Uma das grandes implicações do envelhecimento da população é o previsível aumento de situações de dependência que necessitam de cuidados. E como serão os idosos de amanhã? A emergência de perfis novos e heterogéneos de pessoas velhas, a complexidade cultural, o crescente acesso a informação e literacia, as contínuas mudanças ambientais, societais e tecnológicas levam-nos a questionar: como quereremos que cuidem de nós no futuro? Que mudanças nos sistemas convencionais de saúde e cuidados em Portugal nos pedem estes “novos” idosos?

O surgimento de uma nova geração de modelos de cuidados às pessoas idosas parece ser premente. Os protótipos de robots assistenciais, o acesso massificado a tecnologias de comunicação e localização, as redes digitais de comunicação à distância, uma geração que já antecipa envelhecer mais informada, os crescentes grupos minoritários ou as novas configurações económicas das famílias e reformados facilmente nos fazem antever a necessidade de “novos cenários de cuidados” aos quais, muito provavelmente, as tradicionais estruturas/equipamentos não responderão. 

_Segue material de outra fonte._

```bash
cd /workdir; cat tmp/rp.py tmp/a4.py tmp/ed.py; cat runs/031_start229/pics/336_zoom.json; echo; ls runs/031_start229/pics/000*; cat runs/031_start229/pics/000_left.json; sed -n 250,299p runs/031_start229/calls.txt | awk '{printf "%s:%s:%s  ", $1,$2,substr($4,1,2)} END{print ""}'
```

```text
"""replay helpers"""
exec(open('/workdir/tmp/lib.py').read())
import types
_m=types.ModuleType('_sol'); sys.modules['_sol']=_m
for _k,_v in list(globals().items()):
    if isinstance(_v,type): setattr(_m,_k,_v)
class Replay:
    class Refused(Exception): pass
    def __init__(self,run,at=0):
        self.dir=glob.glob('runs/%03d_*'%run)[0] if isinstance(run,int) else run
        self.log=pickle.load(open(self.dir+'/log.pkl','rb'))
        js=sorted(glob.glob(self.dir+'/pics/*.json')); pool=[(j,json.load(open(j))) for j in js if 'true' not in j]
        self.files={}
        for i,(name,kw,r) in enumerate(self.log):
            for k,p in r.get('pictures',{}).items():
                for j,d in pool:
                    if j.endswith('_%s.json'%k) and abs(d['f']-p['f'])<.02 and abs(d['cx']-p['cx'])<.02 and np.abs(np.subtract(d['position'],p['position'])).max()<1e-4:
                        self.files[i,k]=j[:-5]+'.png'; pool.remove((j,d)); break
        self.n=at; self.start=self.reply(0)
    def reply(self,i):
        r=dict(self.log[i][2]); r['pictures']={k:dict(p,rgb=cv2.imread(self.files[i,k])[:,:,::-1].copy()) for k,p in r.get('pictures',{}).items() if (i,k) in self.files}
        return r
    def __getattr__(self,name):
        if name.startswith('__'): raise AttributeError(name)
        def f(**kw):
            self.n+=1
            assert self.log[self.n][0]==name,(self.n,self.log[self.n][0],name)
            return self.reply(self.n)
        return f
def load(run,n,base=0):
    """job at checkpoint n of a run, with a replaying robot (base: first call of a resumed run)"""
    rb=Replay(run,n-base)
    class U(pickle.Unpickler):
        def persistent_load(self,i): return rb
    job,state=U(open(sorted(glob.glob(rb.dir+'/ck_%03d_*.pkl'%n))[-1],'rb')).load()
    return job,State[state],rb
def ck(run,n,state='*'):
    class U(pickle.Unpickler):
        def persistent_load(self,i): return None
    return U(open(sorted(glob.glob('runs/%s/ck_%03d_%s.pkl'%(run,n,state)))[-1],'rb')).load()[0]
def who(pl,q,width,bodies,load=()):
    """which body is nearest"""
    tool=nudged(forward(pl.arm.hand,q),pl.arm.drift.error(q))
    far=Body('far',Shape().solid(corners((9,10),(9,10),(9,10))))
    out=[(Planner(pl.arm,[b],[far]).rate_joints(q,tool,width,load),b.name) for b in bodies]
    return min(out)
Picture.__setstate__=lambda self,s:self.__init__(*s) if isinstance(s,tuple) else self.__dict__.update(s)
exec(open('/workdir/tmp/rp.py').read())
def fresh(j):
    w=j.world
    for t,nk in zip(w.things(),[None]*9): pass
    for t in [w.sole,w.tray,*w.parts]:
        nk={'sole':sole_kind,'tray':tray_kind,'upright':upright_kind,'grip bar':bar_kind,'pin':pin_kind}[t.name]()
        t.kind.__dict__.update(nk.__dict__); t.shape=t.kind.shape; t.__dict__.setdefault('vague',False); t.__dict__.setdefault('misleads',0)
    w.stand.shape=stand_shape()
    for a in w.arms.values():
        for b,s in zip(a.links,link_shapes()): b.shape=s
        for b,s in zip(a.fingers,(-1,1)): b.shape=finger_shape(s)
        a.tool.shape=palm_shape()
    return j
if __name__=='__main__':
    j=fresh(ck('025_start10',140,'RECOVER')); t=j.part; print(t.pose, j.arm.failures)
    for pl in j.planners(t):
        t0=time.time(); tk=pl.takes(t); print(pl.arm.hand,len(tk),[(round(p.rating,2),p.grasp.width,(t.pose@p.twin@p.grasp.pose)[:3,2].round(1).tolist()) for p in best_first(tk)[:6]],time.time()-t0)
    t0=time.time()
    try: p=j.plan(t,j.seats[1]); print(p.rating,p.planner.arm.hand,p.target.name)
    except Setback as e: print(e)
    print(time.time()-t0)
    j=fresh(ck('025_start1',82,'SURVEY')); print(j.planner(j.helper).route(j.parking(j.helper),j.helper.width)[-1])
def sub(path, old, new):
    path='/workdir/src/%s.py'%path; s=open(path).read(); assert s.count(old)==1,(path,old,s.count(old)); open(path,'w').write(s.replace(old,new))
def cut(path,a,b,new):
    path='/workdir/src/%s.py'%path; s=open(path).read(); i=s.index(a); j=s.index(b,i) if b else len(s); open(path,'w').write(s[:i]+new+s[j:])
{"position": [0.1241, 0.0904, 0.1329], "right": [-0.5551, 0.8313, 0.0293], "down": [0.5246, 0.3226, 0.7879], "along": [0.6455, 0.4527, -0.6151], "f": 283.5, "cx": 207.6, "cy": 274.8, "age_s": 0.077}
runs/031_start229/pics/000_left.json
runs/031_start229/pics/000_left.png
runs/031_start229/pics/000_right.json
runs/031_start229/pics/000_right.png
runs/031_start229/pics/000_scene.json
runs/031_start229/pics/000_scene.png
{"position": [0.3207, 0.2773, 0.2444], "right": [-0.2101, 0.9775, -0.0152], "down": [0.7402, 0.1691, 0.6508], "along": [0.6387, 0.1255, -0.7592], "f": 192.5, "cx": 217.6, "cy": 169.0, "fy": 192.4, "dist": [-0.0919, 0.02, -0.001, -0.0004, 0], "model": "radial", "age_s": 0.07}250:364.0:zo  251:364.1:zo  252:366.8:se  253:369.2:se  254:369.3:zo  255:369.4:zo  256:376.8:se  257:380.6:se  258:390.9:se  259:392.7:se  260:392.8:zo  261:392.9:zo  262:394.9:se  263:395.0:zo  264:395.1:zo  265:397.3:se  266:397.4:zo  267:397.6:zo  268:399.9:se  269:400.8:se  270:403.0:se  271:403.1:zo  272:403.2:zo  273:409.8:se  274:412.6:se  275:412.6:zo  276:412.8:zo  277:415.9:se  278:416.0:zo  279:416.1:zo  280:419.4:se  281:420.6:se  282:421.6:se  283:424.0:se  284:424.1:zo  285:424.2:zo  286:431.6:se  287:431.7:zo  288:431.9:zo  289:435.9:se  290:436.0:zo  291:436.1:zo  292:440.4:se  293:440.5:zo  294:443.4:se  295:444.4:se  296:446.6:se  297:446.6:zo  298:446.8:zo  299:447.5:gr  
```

O que é o modelo de atenção centrado na pessoa?

Trata-se de um modelo profissionalizado em que o plano de cuidados é desenhado a partir das características e perspectiva da pessoa, que é ativa  e que decide conjuntamente com o profissional o seu plano de cuidados. Implica conhecer a história de vida e experiência subjetiva da pessoa, informar e criar uma relação de colaboração com a pessoa. São os serviços/o apoio que se adaptam à pessoa e não a pessoa que se adapta aos “serviços”. O eixo central é, assim, a narrativa da pessoa, o seu  sistema de relações, os seus recursos e potencialidades. O foco é apoiar a pessoa de forma a que, na medida do possível, continue a sentir controlo no seu contexto, nos seus cuidados e na sua vida quotidiana, desenvolvendo as suas capacidades e sentindo-se bem.

A perspetiva de prestação de cuidados centrada na pessoa é uma alternativa aos procedimentos uniformizados que derivam das necessidades associadas às classificações das doenças, graus de dependência e condicionantes relacionados com a organização. Não se trata de uma “ideia nova”; porém, a sua implementação implica desconstruir modelos fortemente enraizados na tradição de cuidados a pessoas idosas mais frequente em Portugal. Implica uma mudança de atitude em relação aos cuidados que se baseia na promoção da autonomia, na determinação e coresponsabilização da pessoa e otimização de recursos pessoais únicos.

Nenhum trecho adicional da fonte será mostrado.